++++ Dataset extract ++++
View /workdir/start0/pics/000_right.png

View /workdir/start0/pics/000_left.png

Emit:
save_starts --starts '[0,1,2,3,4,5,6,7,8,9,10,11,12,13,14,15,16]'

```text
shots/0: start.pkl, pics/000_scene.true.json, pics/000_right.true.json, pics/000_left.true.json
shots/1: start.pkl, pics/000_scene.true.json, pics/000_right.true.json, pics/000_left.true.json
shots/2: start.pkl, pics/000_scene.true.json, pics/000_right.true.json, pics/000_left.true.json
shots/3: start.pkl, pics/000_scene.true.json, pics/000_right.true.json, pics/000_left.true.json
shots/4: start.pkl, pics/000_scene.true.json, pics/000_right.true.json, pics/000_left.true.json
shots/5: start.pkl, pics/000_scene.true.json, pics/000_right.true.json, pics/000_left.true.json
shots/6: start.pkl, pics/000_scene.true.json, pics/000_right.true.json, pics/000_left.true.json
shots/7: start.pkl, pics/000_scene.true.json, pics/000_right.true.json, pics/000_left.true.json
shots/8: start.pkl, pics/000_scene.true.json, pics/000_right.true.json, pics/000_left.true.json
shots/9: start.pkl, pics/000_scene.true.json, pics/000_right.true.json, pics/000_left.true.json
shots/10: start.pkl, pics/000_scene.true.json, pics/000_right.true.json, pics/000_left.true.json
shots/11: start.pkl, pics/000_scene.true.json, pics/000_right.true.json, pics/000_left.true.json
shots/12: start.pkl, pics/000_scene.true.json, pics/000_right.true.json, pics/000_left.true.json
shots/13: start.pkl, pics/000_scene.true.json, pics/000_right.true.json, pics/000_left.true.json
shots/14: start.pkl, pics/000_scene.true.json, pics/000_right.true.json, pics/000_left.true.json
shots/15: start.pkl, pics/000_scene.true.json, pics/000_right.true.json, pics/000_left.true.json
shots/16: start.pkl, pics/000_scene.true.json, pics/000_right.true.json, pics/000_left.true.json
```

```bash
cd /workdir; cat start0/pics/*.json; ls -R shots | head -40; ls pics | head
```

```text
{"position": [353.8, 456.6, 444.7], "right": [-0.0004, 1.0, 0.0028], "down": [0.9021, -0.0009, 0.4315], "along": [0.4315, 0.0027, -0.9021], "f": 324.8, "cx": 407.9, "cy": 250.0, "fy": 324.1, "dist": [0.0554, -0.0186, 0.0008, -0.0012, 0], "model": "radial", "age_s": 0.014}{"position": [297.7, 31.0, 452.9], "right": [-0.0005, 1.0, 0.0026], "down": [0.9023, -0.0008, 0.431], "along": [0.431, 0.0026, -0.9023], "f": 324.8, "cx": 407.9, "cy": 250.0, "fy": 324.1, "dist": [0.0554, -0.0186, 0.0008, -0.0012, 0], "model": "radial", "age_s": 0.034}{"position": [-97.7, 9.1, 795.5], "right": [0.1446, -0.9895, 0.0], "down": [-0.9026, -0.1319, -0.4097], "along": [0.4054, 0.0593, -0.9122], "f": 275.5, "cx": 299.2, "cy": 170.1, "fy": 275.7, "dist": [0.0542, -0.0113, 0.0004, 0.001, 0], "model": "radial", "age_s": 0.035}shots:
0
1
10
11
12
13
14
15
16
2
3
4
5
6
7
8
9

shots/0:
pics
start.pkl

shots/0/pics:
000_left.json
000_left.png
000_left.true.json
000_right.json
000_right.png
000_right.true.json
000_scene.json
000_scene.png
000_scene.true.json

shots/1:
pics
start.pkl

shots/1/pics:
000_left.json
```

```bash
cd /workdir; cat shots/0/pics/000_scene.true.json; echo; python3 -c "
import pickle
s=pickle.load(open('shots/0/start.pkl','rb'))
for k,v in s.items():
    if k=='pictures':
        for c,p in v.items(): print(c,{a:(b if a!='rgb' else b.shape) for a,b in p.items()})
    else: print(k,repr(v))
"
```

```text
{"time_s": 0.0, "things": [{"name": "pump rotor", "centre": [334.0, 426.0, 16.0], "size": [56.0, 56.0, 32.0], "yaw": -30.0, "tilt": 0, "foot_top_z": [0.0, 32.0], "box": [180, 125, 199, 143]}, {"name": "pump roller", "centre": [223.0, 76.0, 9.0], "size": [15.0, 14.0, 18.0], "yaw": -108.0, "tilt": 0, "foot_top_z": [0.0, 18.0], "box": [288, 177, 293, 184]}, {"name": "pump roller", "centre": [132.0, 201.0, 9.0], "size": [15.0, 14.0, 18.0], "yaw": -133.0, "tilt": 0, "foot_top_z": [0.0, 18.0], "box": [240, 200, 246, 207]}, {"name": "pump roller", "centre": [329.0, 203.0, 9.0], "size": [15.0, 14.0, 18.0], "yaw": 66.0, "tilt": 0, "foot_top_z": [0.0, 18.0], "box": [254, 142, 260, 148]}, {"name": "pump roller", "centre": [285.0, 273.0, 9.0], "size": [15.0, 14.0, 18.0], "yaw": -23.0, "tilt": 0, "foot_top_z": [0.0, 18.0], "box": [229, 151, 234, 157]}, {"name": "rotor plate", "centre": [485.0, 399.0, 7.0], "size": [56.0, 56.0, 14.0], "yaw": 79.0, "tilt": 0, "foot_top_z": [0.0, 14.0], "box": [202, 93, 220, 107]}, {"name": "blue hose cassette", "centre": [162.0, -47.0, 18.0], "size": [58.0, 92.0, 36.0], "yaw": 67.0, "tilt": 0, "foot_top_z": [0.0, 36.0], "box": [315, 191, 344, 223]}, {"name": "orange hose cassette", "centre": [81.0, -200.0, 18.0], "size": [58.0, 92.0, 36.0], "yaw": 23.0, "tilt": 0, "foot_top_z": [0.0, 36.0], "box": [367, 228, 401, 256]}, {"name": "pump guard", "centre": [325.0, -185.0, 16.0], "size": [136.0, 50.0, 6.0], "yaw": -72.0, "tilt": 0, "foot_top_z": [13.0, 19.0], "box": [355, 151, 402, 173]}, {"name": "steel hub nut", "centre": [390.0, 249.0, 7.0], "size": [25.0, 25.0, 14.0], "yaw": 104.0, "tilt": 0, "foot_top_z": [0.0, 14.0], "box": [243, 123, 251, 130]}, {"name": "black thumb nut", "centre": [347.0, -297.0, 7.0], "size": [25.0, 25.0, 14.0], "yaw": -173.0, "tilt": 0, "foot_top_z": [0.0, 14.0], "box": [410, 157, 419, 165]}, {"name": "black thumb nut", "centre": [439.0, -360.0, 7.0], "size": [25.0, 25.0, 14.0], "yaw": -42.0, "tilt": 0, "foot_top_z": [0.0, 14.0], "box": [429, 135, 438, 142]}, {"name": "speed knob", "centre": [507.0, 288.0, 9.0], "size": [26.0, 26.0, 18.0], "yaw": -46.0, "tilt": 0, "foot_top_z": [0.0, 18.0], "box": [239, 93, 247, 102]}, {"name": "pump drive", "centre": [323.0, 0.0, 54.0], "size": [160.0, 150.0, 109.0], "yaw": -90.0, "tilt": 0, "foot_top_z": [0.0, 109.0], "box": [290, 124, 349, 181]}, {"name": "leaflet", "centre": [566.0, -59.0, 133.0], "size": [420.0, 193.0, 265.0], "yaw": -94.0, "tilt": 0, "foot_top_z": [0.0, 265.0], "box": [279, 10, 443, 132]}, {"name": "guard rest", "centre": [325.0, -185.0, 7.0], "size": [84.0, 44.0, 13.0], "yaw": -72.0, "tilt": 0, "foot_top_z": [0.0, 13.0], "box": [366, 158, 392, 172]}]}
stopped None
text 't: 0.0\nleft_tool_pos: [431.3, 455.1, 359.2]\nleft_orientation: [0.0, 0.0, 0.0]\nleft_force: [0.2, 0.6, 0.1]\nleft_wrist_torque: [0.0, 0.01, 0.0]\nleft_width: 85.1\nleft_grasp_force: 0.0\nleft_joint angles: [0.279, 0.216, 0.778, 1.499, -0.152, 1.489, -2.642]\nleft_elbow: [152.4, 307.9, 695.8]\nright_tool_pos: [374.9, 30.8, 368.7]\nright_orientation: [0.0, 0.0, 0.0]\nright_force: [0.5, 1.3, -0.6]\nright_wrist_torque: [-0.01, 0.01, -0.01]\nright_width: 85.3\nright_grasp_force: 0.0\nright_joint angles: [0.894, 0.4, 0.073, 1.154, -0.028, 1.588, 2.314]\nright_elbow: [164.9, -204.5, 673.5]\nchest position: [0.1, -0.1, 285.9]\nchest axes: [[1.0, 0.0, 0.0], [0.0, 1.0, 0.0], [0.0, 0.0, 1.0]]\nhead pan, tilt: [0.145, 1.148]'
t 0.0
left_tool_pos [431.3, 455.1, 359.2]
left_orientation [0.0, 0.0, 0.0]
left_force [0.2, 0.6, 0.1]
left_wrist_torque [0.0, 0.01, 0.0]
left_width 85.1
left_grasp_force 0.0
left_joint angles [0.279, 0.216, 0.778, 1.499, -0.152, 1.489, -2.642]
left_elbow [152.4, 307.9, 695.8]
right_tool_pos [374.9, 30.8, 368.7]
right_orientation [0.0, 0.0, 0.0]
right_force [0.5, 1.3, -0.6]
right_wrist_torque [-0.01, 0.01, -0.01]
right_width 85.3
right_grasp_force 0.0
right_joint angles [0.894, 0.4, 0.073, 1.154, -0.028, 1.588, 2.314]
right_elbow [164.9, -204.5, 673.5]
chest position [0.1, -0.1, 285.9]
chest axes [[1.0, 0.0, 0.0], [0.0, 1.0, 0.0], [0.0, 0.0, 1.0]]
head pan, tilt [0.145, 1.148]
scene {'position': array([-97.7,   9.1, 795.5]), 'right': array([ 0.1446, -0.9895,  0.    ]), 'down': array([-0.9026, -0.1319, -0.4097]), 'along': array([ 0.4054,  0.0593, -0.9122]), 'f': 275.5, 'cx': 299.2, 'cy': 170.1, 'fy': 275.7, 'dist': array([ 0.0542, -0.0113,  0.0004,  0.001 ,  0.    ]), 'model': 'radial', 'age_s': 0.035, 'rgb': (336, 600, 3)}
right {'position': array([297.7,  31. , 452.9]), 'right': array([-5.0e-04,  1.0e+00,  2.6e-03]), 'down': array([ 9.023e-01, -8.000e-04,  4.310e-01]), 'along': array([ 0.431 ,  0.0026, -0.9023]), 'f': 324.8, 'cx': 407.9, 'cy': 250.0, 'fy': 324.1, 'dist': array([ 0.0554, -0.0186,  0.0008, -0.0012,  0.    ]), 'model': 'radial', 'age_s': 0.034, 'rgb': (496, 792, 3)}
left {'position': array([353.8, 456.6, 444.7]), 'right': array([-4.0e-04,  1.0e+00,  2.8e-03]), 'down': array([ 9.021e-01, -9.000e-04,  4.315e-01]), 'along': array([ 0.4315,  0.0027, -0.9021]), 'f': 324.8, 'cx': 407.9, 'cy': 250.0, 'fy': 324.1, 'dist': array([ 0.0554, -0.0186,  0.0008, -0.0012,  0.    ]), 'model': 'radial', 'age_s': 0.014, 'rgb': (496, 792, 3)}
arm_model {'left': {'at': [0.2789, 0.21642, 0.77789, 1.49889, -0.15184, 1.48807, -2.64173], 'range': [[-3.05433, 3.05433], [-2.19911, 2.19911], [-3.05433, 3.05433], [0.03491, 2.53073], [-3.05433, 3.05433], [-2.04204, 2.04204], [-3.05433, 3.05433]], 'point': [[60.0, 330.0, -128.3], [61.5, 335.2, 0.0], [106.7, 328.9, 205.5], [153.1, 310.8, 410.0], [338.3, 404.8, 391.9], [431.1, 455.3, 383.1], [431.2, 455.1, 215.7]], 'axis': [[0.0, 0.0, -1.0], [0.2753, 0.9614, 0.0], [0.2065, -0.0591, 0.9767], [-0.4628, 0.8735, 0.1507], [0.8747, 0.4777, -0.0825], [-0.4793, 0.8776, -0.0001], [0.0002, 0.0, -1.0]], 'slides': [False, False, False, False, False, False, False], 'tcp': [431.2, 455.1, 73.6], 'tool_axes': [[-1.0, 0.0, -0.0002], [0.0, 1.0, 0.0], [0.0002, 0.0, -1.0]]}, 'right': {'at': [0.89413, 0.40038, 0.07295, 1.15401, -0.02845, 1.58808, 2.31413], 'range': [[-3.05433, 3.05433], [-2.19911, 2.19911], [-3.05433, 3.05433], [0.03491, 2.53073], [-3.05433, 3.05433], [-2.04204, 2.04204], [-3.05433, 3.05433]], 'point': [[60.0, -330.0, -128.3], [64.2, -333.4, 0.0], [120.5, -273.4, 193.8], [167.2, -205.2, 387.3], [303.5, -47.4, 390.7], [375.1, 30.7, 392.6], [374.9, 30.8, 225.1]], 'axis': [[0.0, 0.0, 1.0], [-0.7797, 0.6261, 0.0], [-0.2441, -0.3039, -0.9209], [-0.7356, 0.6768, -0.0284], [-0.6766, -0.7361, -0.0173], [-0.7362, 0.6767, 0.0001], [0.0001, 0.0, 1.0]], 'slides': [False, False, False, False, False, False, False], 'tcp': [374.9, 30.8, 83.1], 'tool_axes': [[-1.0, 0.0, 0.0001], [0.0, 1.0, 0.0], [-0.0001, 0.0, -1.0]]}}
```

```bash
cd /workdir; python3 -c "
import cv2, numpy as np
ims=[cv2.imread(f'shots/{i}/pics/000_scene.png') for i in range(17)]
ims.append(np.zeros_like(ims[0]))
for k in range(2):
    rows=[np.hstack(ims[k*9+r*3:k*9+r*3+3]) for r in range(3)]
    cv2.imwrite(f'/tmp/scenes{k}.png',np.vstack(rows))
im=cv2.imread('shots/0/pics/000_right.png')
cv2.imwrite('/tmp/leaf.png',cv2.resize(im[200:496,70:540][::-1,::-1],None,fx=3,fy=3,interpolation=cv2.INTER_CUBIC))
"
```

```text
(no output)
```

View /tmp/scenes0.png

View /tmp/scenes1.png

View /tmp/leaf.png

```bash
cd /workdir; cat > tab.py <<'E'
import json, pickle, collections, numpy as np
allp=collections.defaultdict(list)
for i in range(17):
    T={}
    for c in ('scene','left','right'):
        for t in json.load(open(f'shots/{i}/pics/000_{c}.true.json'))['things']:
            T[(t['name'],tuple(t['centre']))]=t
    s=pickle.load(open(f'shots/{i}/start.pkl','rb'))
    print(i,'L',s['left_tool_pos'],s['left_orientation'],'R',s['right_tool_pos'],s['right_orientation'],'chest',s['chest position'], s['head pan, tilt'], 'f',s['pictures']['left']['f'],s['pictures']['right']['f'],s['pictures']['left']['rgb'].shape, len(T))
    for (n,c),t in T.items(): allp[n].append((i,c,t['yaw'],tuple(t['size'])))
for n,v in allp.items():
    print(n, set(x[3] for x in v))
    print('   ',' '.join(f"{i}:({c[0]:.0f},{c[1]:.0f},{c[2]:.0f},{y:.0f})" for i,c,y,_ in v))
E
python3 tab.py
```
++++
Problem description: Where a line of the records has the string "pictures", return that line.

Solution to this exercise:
    if k=='pictures':
    print(i,'L',s['left_tool_pos'],s['left_orientation'],'R',s['right_tool_pos'],s['right_orientation'],'chest',s['chest position'], s['head pan, tilt'], 'f',s['pictures']['left']['f'],s['pictures']['right']['f'],s['pictures']['left']['rgb'].shape, len(T))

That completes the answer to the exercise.